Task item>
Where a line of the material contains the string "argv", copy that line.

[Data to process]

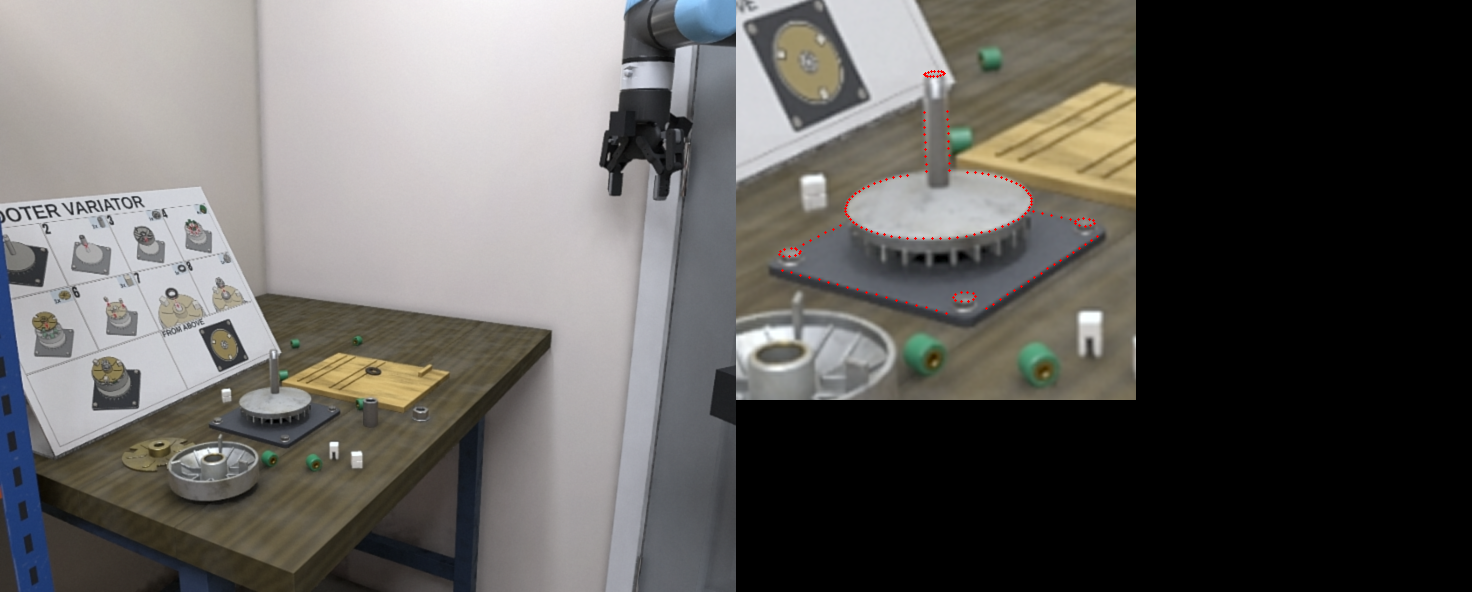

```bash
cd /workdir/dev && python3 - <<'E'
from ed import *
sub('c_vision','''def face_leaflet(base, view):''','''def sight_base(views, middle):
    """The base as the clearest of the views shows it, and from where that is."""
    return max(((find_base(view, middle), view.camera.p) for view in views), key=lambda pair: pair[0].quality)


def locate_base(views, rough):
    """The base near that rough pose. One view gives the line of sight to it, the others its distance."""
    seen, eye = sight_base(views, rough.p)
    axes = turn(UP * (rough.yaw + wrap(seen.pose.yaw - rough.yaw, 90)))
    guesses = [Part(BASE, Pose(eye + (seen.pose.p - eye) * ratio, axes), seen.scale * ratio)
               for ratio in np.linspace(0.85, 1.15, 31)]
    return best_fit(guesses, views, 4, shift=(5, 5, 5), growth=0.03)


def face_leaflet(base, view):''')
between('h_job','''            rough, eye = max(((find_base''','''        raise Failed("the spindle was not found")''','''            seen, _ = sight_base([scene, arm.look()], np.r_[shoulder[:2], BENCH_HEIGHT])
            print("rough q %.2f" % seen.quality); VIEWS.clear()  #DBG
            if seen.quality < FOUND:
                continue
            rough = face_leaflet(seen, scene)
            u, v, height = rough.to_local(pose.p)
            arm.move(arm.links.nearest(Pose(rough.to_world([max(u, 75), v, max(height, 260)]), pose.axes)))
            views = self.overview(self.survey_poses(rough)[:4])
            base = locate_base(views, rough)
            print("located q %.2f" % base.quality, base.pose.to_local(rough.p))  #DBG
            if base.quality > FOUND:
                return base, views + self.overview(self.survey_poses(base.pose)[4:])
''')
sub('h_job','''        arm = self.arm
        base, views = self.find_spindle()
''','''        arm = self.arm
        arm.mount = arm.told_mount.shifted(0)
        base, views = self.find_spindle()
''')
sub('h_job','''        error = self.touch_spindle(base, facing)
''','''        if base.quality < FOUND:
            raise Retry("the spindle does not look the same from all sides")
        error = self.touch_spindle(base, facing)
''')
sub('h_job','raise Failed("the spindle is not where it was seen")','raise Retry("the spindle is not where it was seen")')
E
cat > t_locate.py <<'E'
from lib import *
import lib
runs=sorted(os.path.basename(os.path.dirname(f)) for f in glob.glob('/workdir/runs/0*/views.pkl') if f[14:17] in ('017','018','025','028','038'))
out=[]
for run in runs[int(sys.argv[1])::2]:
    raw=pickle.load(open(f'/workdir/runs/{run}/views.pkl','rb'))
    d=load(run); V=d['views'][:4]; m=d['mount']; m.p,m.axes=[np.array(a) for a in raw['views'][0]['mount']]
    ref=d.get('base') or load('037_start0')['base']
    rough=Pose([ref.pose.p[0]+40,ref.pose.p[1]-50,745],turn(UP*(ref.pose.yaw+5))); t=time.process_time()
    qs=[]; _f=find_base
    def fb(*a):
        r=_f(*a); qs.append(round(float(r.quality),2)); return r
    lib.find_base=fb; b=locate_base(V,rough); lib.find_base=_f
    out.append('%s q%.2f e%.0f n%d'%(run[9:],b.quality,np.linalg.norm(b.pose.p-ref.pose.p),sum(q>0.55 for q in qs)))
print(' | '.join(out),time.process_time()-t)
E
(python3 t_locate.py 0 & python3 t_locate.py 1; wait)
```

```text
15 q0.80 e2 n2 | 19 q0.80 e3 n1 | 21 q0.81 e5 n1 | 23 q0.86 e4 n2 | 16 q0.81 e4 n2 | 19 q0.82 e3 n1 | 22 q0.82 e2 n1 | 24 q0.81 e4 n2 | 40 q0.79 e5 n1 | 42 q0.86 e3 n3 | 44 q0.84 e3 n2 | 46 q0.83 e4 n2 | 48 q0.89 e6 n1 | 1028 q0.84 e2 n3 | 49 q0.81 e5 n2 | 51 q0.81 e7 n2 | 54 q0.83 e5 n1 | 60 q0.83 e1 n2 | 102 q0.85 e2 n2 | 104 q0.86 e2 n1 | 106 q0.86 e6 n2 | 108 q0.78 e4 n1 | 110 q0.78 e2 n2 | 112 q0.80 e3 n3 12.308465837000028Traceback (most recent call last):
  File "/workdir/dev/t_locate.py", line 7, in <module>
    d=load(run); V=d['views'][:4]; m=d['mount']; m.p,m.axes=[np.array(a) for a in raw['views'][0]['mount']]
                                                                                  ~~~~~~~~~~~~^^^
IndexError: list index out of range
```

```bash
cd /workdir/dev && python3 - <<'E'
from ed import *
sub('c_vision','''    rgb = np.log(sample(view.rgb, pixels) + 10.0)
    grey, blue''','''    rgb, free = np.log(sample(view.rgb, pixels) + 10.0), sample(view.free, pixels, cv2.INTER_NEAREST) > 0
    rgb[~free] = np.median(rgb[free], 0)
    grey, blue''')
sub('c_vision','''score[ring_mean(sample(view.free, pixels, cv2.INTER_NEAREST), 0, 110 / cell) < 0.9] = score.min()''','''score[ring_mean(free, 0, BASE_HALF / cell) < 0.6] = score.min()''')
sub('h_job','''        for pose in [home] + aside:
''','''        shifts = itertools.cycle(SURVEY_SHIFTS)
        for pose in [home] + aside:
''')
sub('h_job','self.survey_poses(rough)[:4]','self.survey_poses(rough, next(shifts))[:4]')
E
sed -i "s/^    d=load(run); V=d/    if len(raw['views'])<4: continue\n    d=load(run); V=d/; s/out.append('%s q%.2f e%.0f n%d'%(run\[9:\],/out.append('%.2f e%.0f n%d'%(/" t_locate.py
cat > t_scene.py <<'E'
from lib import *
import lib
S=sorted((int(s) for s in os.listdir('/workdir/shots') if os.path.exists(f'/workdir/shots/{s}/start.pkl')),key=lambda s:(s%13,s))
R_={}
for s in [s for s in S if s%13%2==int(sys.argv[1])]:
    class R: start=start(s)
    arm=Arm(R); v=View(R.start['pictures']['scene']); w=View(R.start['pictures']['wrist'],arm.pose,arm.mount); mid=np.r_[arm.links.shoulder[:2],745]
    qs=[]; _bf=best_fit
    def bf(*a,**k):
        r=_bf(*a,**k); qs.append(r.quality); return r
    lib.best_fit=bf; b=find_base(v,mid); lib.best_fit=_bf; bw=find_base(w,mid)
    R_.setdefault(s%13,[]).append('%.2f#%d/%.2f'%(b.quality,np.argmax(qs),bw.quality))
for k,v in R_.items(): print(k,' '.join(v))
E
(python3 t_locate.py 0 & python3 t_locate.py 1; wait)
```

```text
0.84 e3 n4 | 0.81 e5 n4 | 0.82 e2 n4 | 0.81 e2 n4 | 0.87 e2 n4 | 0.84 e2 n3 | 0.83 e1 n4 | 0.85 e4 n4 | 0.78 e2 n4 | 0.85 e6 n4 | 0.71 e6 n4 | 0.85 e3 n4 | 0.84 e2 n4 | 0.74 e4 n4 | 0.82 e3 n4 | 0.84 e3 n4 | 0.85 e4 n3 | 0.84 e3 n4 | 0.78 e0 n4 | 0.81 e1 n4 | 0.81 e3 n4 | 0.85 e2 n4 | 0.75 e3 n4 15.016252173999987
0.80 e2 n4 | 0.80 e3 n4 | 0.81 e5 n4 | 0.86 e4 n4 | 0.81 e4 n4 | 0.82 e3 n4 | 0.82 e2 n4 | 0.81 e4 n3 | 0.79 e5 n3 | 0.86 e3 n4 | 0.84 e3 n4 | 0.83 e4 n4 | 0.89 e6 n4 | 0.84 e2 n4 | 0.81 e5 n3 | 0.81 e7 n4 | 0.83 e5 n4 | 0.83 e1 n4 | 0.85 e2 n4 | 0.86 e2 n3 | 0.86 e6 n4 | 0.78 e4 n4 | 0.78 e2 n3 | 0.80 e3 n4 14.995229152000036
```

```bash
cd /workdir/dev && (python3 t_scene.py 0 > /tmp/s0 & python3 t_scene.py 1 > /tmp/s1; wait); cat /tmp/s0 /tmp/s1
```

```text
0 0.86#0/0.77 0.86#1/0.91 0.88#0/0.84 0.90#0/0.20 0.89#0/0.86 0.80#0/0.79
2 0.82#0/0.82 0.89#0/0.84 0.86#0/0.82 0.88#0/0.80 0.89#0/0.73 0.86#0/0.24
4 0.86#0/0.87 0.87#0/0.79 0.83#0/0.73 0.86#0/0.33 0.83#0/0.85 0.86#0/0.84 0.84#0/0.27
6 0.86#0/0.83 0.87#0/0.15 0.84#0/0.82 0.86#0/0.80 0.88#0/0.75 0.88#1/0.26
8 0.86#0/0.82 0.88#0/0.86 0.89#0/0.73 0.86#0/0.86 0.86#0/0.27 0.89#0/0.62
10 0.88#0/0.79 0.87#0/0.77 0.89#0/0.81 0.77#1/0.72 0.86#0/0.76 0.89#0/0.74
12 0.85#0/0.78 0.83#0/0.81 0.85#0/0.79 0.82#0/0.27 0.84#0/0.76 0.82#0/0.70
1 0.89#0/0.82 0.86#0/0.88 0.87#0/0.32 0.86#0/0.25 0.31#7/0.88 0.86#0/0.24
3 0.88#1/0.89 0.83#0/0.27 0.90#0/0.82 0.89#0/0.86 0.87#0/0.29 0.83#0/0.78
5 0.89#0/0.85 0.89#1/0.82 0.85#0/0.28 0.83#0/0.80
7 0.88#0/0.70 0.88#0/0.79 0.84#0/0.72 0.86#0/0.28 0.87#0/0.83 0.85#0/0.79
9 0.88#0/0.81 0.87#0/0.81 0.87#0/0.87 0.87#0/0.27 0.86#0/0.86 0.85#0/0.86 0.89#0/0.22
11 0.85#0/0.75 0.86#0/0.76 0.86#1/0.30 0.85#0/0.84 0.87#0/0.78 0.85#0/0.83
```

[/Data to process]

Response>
for run in runs[int(sys.argv[1])::2]:
for s in [s for s in S if s%13%2==int(sys.argv[1])]:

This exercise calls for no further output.